Australian Government leadership around the Baby Formula Shortage
This petition had 4,018 supporters
There is a severe shortage of baby formula in Australia like we have never seen before. Desperate parents are driving to multiple locations to find one tin. Some parents are not finding even one tin and are reaching out online to other parents to ‘borrow’ some formula.
After 6 weeks, families with small children are in crisis.
For a segment of our community that have little time and money, the pressure on families is immense just to fulfil the basic needs for their baby. While Australian families struggle, pallets of this precious formula is leaving Australia shores destined for overseas where one tin of Australian baby formula in China can now fetch over $100 (with a local retail prices between $20-30).
This profiteering is directly at the cost of Australian babies, but also has effects across the broader community. A recent Sydney Morning Herald article estimates that in the first half of 2015 $27 million worth of a single brand was bought in Australia – often by Chinese tourists – for onsale in China. At over 200% profit, these underground export businesses are foreseeably making millions of dollars on this emerging black market. This means that while Australian families struggle under austerity measures in the rush to budget surplus, precious goods are leaving our shores untaxed and possibly may be facilitating crimes against the Anti-Money Laundering and Counter Terrorism Financing Act 2007.
This very same problem has been known to other countries around the globe and we can learn from their experience to act quickly and effectively in Australia. Due to the overwhelming demand and commercial profit that can be made, retailers and suppliers cannot resolve this problem alone nor can security at our local shopping centres be the front line. In each instance, governments in parallel have imposed shipping limits to the number of tins individuals can send overseas for personal use. Hong Kong imposed a limit of 1.8kg and the UK 6 tins, each with a maximum of 900g. In addition fines or even jail time could be considered.
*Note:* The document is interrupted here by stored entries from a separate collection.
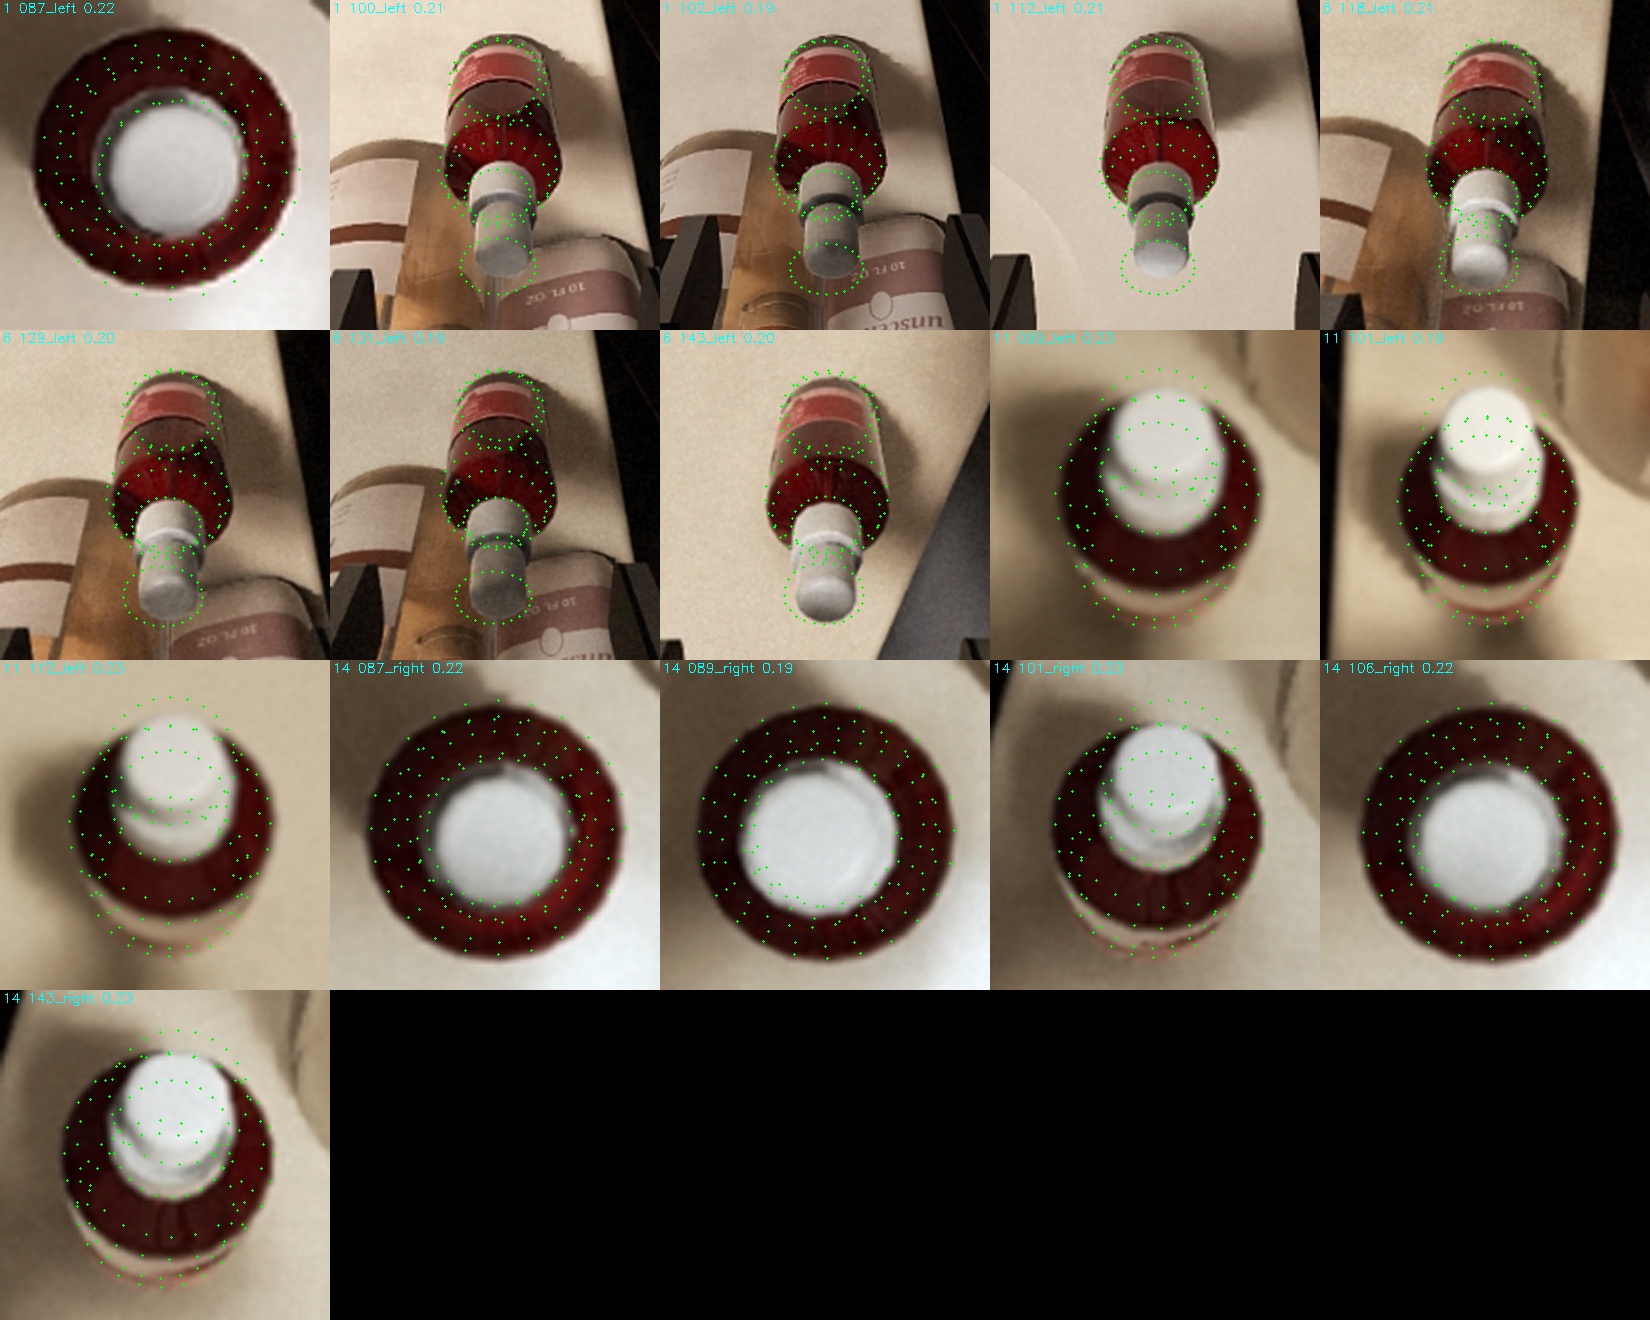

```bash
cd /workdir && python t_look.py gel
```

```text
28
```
Local suppliers are trying hard to keep up with demand; supermarkets have imposed restrictions between 2-4 tins per person, per day trying manage this demand in the last month; but the shelves are still bare for key premium brands such as Bellamys Organic, Karicare and Aptomil. Some people of the community may argue why parents cannot change brands to satisfy their baby’s needs. Outcomes for a change include refusal, allergic reactions, intolerences and any transition with a baby takes time (and often no sleep!)
Urgent action is required by our government to safeguard food supply for our children through initiatives such as:
1) Education for suppliers and retailers to ensure that the health of Australian babies is prioritised over profit, and programs that incentivise and provide recognition for companies actively working to address this crisis.
2) Amendment to the Export Control Act 1982 to reduce single commercial consignment limits of baby formula from 10kg to at least 5kg or below so that individuals sending over 5kgs (approx. 6 tins) will need to register and provide export documentation for their goods. In addition we implore the government to strongly enforce 12 month imprisonment if an individual exceeds these limits and 5 years imprisonment if they provide false information to an authorised officer. We ask the government to refer to case studies from other countries such as Hong Kong, UK and Europe who have had a similar situations occur and have supported retailer restrictions to manage the situation quickly with fines, shipping limitations and jail time.
3) An inquiry into the amount of baby formula being sent overseas from Australia, the cost to Australian families and to Australian taxpayers
I call upon our Government to take action in the interest of the Australia people and more importantly the most vulnerable members of our community – our babies.